揚力で稼働するダリウス型風車の翼頭だけ残して内側を開放し、抗力型風車の構造も残している。抗力型として起動して速度を確保したら揚力型へと移行する算段なのだ。

配線は3本。三相交流式である。

※上からノーファインダーで撮ってたら指写っちゃってますねこれ。

※カタログみたら600Wと書いてある。大嘘である。実測3W出るか出ないか。風の強い日でそれだろう(びゅうびゅう吹いてそれくらい)。自転車のライトを点けられるかどうかくらいである。
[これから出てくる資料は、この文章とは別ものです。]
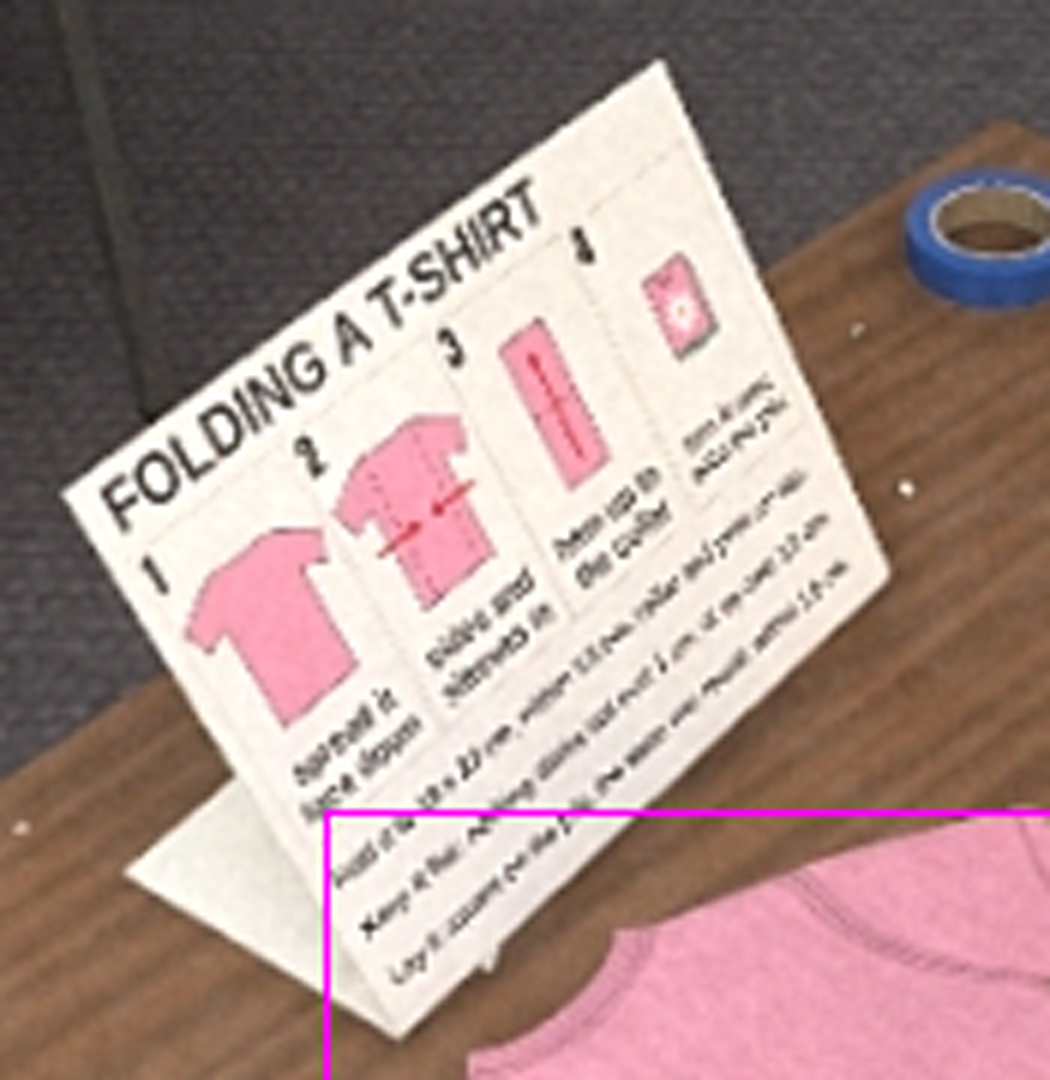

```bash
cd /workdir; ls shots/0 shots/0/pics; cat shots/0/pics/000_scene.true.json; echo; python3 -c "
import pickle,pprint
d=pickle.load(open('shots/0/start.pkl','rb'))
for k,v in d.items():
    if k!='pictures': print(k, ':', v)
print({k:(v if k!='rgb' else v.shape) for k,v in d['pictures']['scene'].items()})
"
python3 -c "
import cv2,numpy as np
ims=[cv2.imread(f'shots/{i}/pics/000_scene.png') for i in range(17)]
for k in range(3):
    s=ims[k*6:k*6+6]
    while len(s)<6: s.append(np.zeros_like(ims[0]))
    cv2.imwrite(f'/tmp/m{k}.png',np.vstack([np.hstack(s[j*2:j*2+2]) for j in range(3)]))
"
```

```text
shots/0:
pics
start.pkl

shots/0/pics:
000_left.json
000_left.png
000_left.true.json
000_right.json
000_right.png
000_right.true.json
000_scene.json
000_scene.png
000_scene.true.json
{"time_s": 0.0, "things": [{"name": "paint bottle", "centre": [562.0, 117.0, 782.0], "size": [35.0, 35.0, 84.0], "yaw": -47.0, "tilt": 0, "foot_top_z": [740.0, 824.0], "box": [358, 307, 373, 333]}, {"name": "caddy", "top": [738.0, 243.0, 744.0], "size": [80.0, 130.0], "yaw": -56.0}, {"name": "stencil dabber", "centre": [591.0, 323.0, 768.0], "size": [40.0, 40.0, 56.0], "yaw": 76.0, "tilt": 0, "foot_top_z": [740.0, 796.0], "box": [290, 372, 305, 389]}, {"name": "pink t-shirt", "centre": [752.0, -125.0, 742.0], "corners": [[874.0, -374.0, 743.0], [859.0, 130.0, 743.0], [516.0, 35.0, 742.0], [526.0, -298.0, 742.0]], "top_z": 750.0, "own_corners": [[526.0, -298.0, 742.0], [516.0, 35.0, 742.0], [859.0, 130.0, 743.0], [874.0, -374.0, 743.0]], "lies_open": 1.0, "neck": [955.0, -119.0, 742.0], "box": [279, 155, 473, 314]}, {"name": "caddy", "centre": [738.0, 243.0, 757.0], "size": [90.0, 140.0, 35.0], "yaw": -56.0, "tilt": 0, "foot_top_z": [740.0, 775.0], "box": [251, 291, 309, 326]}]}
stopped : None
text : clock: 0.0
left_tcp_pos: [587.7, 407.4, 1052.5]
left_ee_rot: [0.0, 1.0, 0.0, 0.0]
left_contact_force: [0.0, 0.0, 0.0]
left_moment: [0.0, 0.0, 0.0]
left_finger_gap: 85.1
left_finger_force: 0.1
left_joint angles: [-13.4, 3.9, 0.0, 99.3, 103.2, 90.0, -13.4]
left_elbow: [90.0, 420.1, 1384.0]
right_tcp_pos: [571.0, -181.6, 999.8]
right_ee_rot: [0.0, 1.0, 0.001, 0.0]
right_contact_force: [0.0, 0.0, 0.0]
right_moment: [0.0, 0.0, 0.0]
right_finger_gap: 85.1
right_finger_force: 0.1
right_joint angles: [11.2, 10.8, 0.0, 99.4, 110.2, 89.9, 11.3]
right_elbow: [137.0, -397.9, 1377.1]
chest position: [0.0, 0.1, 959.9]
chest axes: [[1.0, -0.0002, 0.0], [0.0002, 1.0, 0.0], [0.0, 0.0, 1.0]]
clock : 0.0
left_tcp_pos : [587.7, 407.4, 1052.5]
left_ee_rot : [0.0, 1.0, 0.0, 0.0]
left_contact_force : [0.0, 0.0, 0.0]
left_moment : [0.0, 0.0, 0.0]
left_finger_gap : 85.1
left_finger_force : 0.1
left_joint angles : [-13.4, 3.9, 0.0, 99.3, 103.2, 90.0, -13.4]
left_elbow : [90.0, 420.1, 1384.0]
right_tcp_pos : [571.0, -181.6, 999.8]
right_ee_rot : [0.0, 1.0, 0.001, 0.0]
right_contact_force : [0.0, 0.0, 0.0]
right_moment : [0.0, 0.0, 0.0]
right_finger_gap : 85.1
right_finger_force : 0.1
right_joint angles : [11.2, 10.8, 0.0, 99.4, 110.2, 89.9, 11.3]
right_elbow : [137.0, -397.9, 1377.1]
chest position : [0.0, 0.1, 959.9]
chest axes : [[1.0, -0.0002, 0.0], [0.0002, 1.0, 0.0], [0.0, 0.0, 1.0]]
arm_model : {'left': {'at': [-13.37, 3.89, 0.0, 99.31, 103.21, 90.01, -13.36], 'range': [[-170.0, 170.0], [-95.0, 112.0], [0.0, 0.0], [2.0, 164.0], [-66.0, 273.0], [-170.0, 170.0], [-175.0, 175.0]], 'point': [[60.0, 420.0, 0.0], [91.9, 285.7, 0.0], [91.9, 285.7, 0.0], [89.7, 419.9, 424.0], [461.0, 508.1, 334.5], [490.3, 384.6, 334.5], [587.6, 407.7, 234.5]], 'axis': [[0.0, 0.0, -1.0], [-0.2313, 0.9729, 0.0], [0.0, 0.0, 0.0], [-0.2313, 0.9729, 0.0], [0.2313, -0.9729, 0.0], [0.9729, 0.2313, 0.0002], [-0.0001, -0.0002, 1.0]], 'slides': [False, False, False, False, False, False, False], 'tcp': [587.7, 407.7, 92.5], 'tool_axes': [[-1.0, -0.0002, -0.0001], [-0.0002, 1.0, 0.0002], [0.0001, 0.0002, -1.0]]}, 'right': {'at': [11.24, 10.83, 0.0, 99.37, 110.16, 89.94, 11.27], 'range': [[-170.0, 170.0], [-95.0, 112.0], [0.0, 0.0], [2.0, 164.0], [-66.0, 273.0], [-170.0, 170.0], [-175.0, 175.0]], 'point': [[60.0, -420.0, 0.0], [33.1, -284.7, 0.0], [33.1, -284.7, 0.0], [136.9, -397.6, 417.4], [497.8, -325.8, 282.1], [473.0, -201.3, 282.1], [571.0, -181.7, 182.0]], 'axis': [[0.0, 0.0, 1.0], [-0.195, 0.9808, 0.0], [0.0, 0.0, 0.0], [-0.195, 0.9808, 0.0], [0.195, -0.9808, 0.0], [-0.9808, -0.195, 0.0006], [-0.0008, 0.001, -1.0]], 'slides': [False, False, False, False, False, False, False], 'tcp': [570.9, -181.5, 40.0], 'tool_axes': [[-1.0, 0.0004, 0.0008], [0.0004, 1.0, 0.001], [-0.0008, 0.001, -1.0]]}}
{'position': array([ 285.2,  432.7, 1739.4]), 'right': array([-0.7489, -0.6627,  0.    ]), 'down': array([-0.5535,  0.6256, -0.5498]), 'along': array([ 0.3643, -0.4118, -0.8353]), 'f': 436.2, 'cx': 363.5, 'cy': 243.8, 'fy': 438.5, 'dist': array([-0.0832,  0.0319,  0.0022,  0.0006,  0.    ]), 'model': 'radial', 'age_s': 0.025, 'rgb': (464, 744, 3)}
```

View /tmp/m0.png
それはちょっと・・ と思うかもしれませんが直径高さそれぞれ1m程度の風車では人間が自転車漕ぐより出力的に弱いのだ。iPhoneの充電程度がせいぜいである。

※導風路を設けるのでも無理。2倍いかない。

※常時強風が吹いてる場所で直径の大きな機械を使うシステムに敵わない。

※どうしたらいいか? 消費電力の小さい機械を使うことである。LED懐中電灯とFM/AMラジオ、携帯電話の充電、それくらいである。他は全く無理。そして風力受けて機械動力に換えるため風車自身は常に倒壊崩壊の危険にさらされる。メンテ費が発電力を上回ってしまうのだ。
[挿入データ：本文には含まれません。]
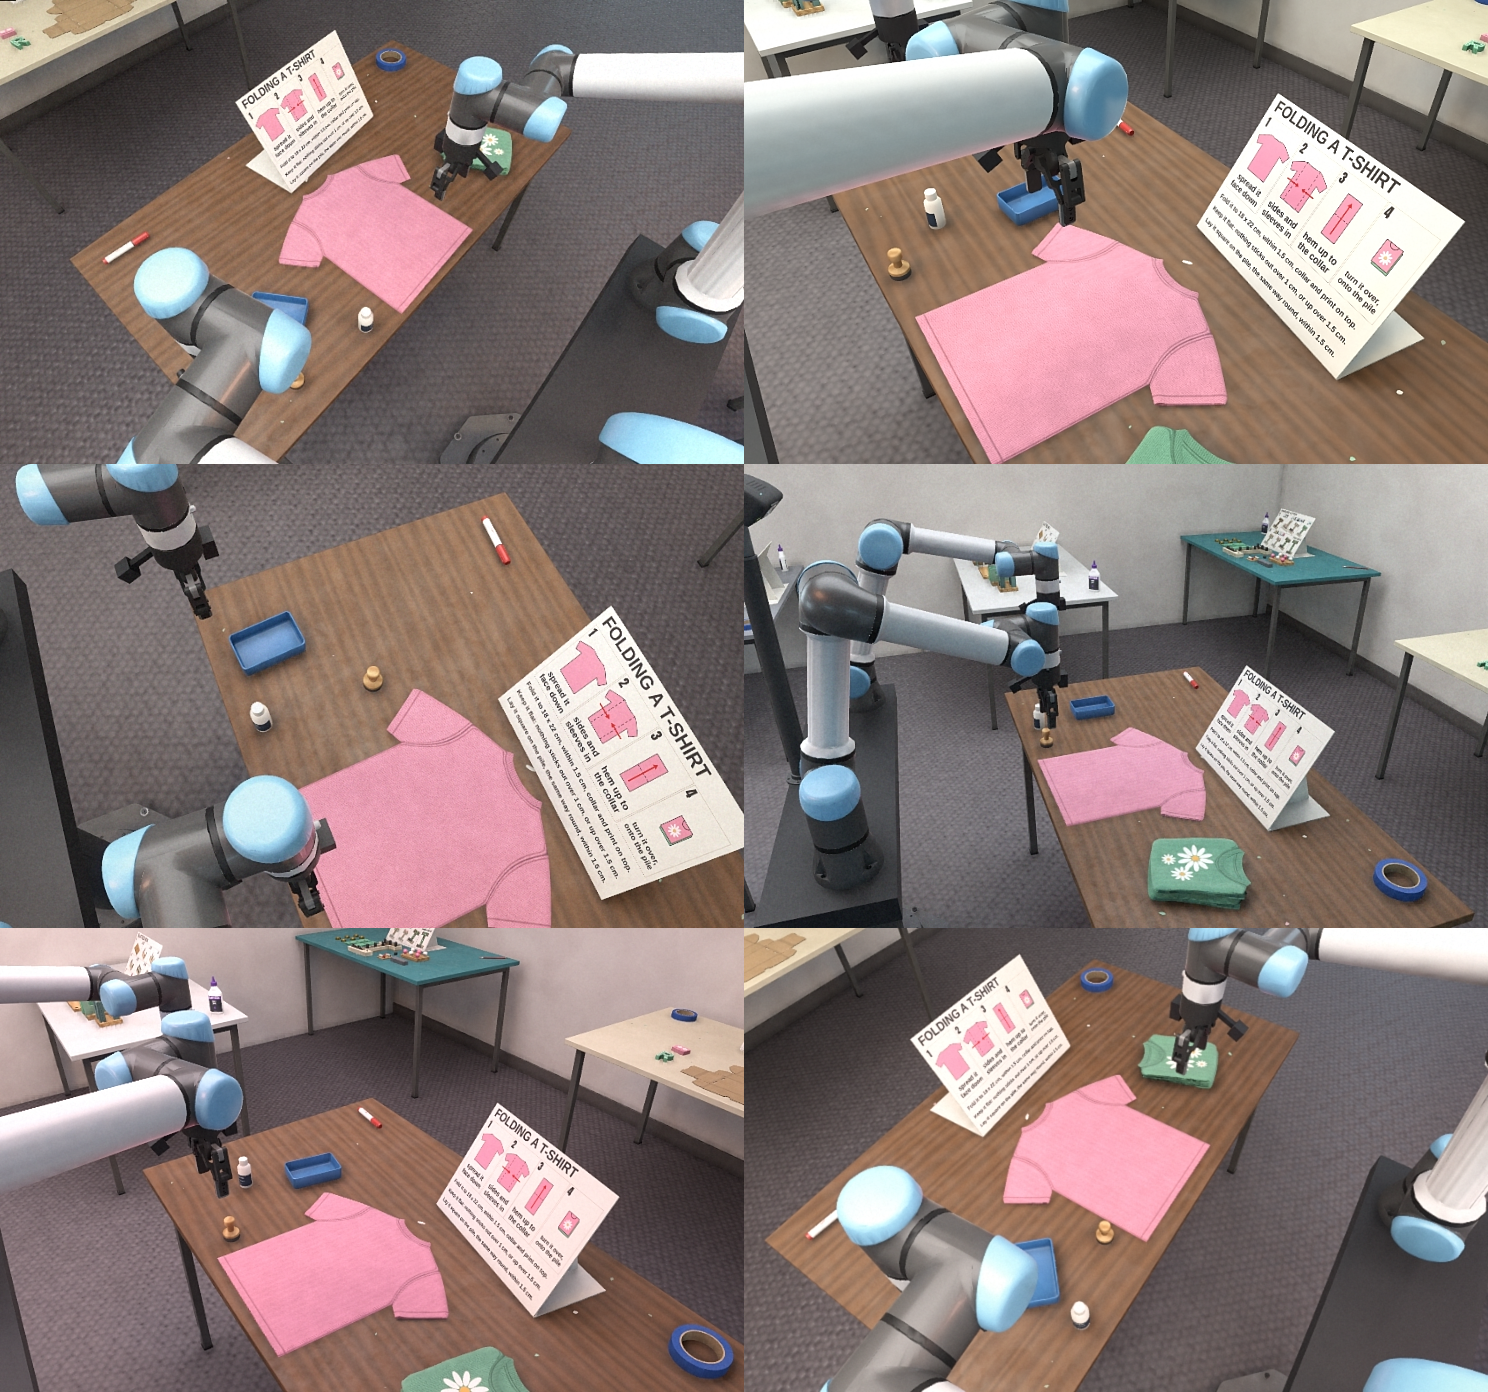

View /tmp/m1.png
※常識的視点でみればわかるのですが、この風車の受風面積は大人の身体の前方投影面積とほぼ等しい。自転車にその面積の帆を付け風で煽った時の抗力が入力値となる(のではないのですがそう考えてみる)。台風レベルは置いておいて普通の風ではその帆で自転車を動かせない。強風でなんとか。そこから出力として取り出せるのはヘッドライト用電力くらいでパワーアシストモータをフル負荷で回転させるのは絶対に無理。急坂を登る力を取り出せない。

風車の期待値はそれくらいということです(奇跡を起こす力はないということです)。

※帆走船(ヨット)の速度は大体自転車の半分です。スポーツ自転車じゃなくて家庭用自転車でゆっくり走るときのそれです。

※東京〜小笠原間をヨットで移動する場合期間はおよそ2週間程度かかります。動力船の1/10くらいの速度です。

※帆船のこの速度限界を知ったときヨットへの興味はなくなった。コスト的にペイしない。帆走のみでは食糧や体力がもたない。例えば日本一周なら4ヶ月くらいかかるのだ。内燃機関でスクリューを回すのがいちばんなのである。くっそシリンダー長の長い低回転型ディーゼルエンジンは最高である。熱効率50パーセント超であり生物のそれに近い。それで低コスト低品質燃料を使用する。世界の物資輸送の多くはこの低回転型ディーゼルエンジンに負っている(なので「輸入ものが安い」のだ)。